Please use only one iterator to modify list at a time.
Yes. You can think of it this way: when you create an iterator it gets the list's current "modification count". When an iterator removes an element from the list, it checks the modification count to see if it is what it expects, and if all is okay, it removes the element and updates the modification count on both the iterator and the list. The other iterator will still have the old modification count and see the new value and throw the CME.
The hashset based way is the right solution in most cases. It will perform much better--two O(n) passes is usually better than O(n^2) as the nested iteration solution would produce (if it worked).
The reason why you get CME was explained by others, here is possible way you can use to remove dups
Use a List toRemove to record element at the first time iterator stumble into it, afterwards when meet again with the recorded element, remove it using iterator.remove()
private void removeDups(List list) {
List toRemove = new ArrayList();
for(Iterator it = list.iterator(); it.hasNext();) {
Object next = it.next();
if(!toRemove.contains(next)) {
toRemove.add(next);
} else {
it.remove();
}
}
toremove.clear();
}
Yes, you can fix this without using extra space.
The problem comes from executing these two lines, one after another.
itr1.remove();
itr2.hasNext();
You can use two iterators over the same list at the same time.
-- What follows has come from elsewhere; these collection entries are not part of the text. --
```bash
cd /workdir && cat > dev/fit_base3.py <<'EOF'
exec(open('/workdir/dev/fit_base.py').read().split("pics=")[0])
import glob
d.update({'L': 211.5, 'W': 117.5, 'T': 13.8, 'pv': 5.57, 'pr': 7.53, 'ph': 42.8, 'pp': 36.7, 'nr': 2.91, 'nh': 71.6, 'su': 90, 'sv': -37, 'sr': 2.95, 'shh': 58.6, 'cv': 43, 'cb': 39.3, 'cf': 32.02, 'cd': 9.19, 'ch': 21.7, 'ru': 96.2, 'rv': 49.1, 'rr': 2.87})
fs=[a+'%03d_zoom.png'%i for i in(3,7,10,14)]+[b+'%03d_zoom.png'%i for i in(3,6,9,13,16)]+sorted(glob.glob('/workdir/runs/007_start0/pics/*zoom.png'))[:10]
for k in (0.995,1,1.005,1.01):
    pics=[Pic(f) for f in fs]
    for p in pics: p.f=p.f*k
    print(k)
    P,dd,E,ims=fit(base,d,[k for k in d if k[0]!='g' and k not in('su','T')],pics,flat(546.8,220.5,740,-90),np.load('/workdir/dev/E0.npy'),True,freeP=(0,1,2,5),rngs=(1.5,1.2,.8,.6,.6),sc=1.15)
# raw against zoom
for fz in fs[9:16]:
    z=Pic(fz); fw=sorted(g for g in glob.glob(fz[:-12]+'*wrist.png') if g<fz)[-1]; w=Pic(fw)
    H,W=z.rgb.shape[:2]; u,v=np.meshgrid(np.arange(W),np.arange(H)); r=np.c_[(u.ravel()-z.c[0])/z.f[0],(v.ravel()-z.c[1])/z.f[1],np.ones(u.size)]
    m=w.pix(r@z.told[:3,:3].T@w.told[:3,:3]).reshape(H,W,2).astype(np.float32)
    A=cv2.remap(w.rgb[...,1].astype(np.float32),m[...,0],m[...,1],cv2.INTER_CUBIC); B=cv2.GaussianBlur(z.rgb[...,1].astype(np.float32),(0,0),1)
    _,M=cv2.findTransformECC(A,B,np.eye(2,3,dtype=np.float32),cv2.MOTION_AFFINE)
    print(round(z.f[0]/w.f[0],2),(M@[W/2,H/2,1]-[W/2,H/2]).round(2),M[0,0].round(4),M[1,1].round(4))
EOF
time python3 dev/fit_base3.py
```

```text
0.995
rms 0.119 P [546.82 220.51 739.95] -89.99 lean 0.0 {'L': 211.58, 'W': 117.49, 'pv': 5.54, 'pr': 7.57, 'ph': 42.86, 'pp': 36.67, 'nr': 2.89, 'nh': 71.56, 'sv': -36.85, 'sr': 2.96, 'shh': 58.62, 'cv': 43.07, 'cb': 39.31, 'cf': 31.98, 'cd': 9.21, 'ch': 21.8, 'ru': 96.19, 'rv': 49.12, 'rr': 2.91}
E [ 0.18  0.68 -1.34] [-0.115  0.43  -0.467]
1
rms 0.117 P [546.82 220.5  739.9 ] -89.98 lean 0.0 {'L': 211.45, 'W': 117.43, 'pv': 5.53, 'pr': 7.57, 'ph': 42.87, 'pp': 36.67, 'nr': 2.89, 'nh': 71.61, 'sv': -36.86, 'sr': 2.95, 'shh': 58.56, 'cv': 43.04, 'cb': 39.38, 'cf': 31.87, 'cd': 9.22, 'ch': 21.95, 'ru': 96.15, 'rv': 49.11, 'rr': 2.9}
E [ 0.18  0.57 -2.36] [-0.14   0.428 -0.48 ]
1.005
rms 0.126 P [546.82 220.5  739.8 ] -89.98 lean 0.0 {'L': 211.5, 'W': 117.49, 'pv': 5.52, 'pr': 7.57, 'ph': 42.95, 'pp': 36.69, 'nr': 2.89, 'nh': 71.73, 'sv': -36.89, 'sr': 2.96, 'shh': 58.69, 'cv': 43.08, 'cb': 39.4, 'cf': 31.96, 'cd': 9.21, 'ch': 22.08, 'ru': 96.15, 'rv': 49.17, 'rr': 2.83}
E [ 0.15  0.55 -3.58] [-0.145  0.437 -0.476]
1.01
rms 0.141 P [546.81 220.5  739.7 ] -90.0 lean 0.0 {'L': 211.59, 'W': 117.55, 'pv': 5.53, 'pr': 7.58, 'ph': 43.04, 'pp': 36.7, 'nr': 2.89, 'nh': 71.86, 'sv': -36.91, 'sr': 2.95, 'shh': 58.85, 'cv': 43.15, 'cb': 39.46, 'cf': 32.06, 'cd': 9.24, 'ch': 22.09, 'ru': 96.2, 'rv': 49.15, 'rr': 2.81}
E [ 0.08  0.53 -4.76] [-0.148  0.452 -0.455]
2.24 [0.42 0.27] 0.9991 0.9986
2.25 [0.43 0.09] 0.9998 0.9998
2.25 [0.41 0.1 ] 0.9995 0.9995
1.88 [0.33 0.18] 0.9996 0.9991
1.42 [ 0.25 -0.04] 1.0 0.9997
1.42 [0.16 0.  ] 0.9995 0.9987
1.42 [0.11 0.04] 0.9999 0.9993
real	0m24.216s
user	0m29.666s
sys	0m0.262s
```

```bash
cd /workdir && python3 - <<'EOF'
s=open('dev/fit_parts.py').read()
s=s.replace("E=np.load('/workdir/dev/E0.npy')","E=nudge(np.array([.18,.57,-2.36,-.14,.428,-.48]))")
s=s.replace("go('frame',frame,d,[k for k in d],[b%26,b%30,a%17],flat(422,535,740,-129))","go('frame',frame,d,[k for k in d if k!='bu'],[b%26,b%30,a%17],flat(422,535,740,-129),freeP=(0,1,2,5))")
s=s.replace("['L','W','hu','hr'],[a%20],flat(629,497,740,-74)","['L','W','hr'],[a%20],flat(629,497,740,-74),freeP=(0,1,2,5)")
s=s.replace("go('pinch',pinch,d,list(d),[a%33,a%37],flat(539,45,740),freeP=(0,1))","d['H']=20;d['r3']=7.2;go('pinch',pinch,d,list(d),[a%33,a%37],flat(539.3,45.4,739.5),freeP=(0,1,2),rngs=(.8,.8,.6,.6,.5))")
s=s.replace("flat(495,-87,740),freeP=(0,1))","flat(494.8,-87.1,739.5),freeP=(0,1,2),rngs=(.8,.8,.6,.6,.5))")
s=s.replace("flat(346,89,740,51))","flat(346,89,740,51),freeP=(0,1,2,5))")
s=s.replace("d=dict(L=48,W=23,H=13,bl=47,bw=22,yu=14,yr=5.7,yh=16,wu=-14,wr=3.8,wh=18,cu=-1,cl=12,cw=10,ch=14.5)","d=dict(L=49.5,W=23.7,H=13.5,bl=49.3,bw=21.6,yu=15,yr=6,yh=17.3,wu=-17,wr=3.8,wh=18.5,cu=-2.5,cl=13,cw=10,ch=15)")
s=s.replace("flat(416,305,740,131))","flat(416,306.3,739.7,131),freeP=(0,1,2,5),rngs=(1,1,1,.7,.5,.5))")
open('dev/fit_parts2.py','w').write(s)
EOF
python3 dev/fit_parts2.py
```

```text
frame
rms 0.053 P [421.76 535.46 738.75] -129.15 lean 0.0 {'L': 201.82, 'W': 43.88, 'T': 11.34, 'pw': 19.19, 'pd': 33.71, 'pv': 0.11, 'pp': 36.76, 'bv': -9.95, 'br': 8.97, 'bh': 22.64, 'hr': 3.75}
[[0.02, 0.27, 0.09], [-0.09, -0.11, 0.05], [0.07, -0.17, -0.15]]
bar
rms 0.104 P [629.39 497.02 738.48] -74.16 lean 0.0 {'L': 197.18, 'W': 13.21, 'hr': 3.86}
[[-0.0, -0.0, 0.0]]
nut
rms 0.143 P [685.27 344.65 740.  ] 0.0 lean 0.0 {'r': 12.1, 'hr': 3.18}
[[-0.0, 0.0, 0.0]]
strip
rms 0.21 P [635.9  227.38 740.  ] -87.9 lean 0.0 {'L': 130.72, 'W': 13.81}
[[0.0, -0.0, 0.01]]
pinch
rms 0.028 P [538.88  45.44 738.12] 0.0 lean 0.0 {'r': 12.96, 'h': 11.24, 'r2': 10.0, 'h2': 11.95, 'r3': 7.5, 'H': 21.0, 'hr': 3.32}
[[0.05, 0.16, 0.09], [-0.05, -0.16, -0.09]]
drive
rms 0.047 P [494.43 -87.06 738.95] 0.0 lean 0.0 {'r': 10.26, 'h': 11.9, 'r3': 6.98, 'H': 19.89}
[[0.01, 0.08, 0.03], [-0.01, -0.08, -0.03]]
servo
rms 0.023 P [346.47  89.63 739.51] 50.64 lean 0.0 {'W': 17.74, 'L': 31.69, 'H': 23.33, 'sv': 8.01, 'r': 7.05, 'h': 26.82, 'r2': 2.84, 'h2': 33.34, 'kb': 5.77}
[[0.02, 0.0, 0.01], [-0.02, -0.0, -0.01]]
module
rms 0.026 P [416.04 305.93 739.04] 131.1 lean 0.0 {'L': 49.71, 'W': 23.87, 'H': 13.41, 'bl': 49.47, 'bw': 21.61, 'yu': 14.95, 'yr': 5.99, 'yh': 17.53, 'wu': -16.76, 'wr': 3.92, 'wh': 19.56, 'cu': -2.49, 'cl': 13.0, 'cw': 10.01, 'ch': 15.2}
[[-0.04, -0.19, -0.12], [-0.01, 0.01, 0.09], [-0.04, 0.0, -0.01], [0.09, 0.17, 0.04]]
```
If you are careful.
But once one of those iterators has modified the list (as it happens with itr1.remove() ) you can no longer use the other iterator (so you can't call itr2.hasNext()).
The solution is to put a break after itr1.remove(). And to update count1 :
public static void RemoveWithoutBuffer(LinkedList l) {
ListIterator itr1 = l.listIterator();
int count1 = 0;
int count2 = 0;
while (itr1.hasNext()) {
Object next = itr1.next();
count1++;
count2 = 0;
ListIterator itr2 = l.listIterator();
while (itr2.hasNext()) {
count2++;
if (count2 == count1)
break;
if (itr2.next() == next){
itr1.remove();
--count1;
break;
}
}
}
}
A more elegant solution would be to compare with elements after the current one rather than elements before the current one :
public static void RemoveWithoutBuffer(LinkedList l) {
ListIterator itr1 = l.listIterator();
while (itr1.hasNext()) {
Object next = itr1.next();
ListIterator itr2 = l.listIterator( itr1.nextIndex() );
while (itr2.hasNext()) {
if (itr2.next() == next) {
itr1.remove();
break;
}
}
}
}
These are not the best solutions in terms of computational complexity. If memory space is not an issue the hashset solution is a better one regarding computational complexity.
But the question is about concurrent mofication through iterators and not about complexity optimization.